Your employee falls sick, you give them their due sick leave to allow them to recuperate hoping they will be back soon, because work needs to be done, your business needs to stay on its wheels and profit margin targets are beckoning. Their sick leave expires but your employee is still not back to shape. Two months later your employee returns to work. However, and unfortunately so, they have been diagnosed with an illness that can only be managed. For the next couple of months they are consistently in and out of hospital and due to their health condition they are no longer able to perform their duties. In fact, you have had to incur substantive costs on alternative labour to fill in for the employee’s incapacity.

In your very genuine opinion, you deem that it is no longer economical to keep them on your payroll.  After all, wouldn’t termination in the given circumstances be justified? You write them a letter of termination citing their continual illness as the reason for discontinuing their services. One week later you are slapped with court papers. A lawsuit has been filed against you for unfair termination. Do you have a viable defence?

What is the law on termination of employment on medical grounds?

Section 45 of the Employment Act, 2007 stipulates that no employee shall terminate the employment of an employee unfairly. For termination to be fair, it must satisfy the three-fold criteria set out under the Act, which is:-

  • The reason for termination must be valid
  • The reason for termination must be fair.
  • Termination must be in accordance with fair procedure

In considering whether a decision to terminate an employee on medical grounds is fair it must be examined against all the three strands. The test is an inclusive one.   

Validity and fairness of reason are closely intertwined and are often construed conjunctively. The Act defines a fair reason as one that:-

  1. relates to the employee’s conduct, capacity and compatibility; and
  2. relates to the employer’s operational requirements of the employer

Sickness, in itself, is not a fair reason for termination; it is tied to the rationale of capacity.What an employer must show is that the employee is by reason of the sickness incapable of performing his/her duties under the employment contract. In other words, the mere fact that an employee is sick is not a valid reason to terminate an employment, it must be that the employee is incapacitated by the illness such that they cannot perform their duties even with reasonable accommodation from the employer.

The conditions that an employer must satisfy before terminating an employee on account of sickness as set out in the case of Kennedy Nyanguncha Omanga vs Bob Morgan Security Limited [2013]eKLR are as follows:-

  1. The employer must show support to the employee to recover and resume duty
  2. The employer must subject the employee to a specific medical examination aimed at establishing the employee’s ability to resume work in the foreseeable circumstances.
  3. The employee must give the employee specific notice of the impending notice

In considering the question whether an employer has showed support to the employee to recover and resume duty, it is important to take in that Section 35 of the Employment Act obligates the employer to ensure the provision of sufficient and proper medical care and attention to the employee during illness. This is why it is essential that employers ensure that they provide medical cover for their employees. 

With regards to the requirement of a medical report specifically aimed at determining whether the employee is suitable to resume work, the emphasis on the specificity of the report implies that treatment notes and sick off sheets do not qualify as medical reports for the purposes of termination on medical grounds.

It must be noted that the law tends to lean towards what is more favourable to the employee. Courts, before making a finding that termination was fair, will always want to be satisfied that the employer made all reasonable efforts to accommodate the infirm employee, including assigning them lighter or alternative duties. The learned judge in the Kennedy Nyanguncha case remarked, “While employers are entitled to terminate employment on the ground that an employee is too ill to work, they must exercise due care and sensitivity.”

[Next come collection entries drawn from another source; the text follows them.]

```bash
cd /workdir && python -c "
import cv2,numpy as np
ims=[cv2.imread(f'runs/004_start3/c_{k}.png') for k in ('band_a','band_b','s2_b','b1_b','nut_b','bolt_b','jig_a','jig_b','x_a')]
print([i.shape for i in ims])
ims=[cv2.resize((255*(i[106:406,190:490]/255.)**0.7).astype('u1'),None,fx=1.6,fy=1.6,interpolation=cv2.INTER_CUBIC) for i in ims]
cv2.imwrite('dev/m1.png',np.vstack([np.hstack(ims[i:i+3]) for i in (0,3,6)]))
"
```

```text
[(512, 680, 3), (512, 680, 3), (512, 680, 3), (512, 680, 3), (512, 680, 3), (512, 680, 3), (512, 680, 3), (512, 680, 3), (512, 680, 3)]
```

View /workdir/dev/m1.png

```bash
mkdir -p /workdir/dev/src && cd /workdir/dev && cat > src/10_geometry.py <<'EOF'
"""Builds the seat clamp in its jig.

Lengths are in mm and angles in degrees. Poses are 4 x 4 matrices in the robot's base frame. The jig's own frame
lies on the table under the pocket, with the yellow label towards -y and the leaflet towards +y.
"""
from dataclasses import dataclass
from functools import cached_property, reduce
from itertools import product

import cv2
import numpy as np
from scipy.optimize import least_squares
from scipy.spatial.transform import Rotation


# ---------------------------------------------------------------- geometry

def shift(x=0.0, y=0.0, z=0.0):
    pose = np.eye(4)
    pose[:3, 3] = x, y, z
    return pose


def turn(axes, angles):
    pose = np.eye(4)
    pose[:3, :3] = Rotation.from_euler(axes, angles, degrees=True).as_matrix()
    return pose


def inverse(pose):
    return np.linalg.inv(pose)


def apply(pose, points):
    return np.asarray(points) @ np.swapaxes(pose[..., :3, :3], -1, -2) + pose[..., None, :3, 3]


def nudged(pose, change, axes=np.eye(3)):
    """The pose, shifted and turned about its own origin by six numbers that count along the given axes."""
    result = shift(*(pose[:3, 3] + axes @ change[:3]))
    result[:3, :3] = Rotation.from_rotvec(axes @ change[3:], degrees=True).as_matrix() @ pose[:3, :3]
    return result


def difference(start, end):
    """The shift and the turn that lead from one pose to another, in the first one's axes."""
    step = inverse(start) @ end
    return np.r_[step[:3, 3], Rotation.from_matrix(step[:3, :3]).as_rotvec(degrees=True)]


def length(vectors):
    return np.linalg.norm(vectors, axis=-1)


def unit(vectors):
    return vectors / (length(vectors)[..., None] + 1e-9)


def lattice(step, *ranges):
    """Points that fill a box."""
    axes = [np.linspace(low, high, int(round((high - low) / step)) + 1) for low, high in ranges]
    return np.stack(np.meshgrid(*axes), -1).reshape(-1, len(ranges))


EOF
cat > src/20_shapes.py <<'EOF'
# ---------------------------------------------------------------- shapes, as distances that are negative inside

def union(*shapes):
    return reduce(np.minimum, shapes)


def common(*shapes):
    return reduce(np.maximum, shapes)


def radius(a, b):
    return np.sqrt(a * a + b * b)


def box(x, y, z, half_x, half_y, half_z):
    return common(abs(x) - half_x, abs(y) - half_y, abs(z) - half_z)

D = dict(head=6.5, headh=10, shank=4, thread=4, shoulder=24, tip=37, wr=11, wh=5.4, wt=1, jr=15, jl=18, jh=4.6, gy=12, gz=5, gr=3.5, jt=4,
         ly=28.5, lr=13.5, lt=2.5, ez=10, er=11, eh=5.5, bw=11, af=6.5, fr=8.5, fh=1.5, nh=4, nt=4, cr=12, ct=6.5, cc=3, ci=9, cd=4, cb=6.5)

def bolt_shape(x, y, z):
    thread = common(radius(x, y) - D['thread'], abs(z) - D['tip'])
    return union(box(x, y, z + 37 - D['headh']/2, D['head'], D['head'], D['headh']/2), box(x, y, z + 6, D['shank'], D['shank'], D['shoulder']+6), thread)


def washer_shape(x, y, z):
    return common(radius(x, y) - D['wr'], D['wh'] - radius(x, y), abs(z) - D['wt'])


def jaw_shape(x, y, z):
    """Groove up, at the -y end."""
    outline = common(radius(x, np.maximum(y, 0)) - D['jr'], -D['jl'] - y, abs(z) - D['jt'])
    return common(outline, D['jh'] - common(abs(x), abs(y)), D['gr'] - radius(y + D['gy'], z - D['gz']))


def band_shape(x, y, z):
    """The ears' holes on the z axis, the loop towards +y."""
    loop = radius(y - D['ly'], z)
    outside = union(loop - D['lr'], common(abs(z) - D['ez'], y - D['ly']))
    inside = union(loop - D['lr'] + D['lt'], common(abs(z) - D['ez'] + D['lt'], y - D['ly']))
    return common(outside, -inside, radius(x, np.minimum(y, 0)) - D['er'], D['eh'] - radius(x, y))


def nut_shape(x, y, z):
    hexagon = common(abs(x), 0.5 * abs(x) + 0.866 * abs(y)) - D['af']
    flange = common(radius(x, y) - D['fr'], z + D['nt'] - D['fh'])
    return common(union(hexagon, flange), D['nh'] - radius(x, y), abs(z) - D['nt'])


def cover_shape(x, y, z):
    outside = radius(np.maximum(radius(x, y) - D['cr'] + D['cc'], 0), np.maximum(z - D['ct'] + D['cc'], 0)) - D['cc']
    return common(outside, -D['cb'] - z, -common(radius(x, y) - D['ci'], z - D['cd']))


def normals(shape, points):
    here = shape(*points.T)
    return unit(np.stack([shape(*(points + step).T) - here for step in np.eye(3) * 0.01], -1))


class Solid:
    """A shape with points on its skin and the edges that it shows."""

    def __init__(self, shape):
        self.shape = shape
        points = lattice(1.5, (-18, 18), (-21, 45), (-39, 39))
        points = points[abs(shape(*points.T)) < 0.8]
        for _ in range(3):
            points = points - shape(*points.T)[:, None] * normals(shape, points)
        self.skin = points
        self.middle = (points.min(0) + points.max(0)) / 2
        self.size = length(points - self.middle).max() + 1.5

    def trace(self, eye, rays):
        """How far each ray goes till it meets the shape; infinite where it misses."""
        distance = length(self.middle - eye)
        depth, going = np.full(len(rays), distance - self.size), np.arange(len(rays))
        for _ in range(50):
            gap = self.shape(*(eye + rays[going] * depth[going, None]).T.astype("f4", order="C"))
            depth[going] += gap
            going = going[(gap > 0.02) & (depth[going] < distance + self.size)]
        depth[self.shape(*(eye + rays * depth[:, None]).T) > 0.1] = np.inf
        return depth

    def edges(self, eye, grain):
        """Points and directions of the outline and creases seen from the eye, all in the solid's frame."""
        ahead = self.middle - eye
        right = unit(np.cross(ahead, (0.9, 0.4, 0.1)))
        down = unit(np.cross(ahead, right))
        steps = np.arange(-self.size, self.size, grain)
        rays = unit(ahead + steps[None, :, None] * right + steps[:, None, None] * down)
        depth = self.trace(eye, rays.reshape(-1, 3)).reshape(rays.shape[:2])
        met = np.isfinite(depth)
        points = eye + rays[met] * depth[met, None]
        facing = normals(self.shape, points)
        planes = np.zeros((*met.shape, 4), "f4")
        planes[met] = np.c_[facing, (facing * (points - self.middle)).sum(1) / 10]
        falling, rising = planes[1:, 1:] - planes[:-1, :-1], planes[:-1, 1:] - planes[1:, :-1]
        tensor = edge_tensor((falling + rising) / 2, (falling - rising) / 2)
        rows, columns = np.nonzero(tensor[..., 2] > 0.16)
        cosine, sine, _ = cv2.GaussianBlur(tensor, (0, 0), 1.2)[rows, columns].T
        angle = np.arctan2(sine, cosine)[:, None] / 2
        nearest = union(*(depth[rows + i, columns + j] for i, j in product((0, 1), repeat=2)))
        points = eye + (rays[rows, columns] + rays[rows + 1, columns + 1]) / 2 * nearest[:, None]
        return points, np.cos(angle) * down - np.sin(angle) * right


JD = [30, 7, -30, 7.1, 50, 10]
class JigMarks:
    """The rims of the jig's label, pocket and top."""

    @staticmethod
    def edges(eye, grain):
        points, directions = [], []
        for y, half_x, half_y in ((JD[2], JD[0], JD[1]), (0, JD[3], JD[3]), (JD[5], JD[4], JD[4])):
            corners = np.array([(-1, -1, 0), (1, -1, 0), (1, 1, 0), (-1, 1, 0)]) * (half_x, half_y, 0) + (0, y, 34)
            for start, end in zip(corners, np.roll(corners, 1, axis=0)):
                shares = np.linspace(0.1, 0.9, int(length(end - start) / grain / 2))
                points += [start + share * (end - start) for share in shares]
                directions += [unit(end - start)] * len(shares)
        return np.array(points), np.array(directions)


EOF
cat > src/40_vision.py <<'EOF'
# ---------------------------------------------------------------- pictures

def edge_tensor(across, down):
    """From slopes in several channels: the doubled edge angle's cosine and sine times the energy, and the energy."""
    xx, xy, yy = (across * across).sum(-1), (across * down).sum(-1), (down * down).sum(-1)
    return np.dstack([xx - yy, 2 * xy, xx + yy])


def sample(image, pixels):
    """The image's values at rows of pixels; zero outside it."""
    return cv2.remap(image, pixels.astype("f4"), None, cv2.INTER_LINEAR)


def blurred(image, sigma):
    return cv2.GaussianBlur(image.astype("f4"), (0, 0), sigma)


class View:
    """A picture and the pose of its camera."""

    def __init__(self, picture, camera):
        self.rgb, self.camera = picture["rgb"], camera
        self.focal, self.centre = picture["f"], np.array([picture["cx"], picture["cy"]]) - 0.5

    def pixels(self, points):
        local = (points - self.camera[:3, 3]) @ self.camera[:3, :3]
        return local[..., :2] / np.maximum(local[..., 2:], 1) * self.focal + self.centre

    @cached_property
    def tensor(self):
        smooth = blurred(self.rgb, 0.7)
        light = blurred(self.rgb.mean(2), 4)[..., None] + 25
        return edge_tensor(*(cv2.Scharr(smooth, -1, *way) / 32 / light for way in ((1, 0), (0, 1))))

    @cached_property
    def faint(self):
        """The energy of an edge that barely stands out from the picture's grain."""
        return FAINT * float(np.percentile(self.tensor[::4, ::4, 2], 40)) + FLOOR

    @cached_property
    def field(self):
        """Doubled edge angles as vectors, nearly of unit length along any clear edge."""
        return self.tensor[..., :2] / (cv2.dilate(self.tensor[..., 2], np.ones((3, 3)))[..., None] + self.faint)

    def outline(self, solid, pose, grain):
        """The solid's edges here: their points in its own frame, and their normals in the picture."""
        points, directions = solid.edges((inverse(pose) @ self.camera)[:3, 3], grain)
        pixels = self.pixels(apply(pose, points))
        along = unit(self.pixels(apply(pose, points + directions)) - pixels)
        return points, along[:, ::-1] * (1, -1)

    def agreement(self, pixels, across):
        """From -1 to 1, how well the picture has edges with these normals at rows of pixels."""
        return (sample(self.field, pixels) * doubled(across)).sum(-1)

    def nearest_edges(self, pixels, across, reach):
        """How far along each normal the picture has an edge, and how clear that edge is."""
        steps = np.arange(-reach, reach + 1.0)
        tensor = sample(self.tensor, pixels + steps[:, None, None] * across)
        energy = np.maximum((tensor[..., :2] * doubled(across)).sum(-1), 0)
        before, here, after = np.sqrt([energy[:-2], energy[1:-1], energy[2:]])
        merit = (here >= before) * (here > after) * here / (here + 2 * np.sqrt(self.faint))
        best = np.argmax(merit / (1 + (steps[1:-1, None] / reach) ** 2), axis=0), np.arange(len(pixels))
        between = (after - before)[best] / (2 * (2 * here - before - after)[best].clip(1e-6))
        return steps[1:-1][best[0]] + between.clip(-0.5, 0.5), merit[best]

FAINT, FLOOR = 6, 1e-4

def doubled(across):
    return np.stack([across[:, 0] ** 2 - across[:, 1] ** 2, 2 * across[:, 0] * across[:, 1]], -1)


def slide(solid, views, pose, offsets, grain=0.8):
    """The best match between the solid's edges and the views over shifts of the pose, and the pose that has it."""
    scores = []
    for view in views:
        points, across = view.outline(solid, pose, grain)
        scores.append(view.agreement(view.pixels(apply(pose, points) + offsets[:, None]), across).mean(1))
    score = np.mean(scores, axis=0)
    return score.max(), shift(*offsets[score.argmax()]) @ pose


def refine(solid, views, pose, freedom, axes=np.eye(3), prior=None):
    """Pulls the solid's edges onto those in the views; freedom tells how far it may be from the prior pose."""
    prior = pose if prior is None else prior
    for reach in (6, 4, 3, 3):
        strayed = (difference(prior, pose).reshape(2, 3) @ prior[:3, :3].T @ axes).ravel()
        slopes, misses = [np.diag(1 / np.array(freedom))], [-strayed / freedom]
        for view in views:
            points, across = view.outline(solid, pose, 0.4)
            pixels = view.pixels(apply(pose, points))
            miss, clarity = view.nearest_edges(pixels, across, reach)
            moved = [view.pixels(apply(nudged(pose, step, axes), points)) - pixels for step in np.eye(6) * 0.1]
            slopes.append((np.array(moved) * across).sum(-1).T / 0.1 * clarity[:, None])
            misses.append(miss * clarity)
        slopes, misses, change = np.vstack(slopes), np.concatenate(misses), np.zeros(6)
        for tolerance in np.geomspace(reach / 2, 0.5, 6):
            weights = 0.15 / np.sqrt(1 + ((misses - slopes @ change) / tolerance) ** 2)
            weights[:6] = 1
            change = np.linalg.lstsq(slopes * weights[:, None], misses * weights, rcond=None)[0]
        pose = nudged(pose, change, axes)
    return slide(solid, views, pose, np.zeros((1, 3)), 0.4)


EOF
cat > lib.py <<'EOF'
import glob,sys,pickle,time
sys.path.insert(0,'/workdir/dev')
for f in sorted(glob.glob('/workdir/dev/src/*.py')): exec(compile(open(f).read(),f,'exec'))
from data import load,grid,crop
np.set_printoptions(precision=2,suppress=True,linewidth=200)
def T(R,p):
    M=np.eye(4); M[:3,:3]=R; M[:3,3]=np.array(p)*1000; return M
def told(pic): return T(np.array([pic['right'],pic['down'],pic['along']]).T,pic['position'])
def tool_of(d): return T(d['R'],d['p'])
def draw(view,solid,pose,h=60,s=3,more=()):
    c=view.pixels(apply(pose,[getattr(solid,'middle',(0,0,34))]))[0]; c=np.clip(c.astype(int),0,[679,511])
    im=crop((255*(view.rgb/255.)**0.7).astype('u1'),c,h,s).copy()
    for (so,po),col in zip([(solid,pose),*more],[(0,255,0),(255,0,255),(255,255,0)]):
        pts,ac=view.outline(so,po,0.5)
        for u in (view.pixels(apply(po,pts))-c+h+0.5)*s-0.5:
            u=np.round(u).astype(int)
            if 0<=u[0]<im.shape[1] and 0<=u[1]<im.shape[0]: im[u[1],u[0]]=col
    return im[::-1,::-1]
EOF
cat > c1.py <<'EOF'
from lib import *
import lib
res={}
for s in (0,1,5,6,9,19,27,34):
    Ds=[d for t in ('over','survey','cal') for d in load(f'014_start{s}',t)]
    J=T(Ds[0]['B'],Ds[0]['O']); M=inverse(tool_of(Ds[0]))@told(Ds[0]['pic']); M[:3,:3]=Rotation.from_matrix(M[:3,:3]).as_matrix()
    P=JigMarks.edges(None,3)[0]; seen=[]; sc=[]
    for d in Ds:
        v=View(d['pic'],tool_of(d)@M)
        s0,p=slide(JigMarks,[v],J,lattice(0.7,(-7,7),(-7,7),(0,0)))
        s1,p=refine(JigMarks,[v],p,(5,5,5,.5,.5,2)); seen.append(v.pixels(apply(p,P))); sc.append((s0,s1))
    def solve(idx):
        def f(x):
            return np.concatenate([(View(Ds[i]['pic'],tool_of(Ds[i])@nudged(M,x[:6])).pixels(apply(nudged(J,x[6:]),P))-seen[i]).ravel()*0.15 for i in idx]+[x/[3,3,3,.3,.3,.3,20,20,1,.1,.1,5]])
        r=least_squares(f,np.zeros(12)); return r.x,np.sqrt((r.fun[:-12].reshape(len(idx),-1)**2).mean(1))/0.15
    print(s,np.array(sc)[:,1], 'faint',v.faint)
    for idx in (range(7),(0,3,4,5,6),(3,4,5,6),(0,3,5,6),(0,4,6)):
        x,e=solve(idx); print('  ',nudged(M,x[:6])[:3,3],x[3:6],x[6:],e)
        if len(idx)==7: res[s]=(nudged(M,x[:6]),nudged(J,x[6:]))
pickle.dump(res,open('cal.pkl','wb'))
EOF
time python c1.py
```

The third arm of the three-fold criteria of fair termination is that the termination must be conducted in accordance with fair procedure. Fair procedure as prescribed under the Act entails the following:-

  1. The employee must be given a notice of the intended termination with reasons thereof in a language they understand; and
  2. The employee shall have a chance to be heard in the presence of another employee or representative of their choice, and their representations considered before a decision to terminate is made.

In conclusion, while it may appear justified to employers to discharge employees who are too sick to work, especially where the illness is protracted, they must be careful to adhere to the laid out legal standards and procedures to avoid incurring expenses towards paying damages in lawsuits for unlawful termination.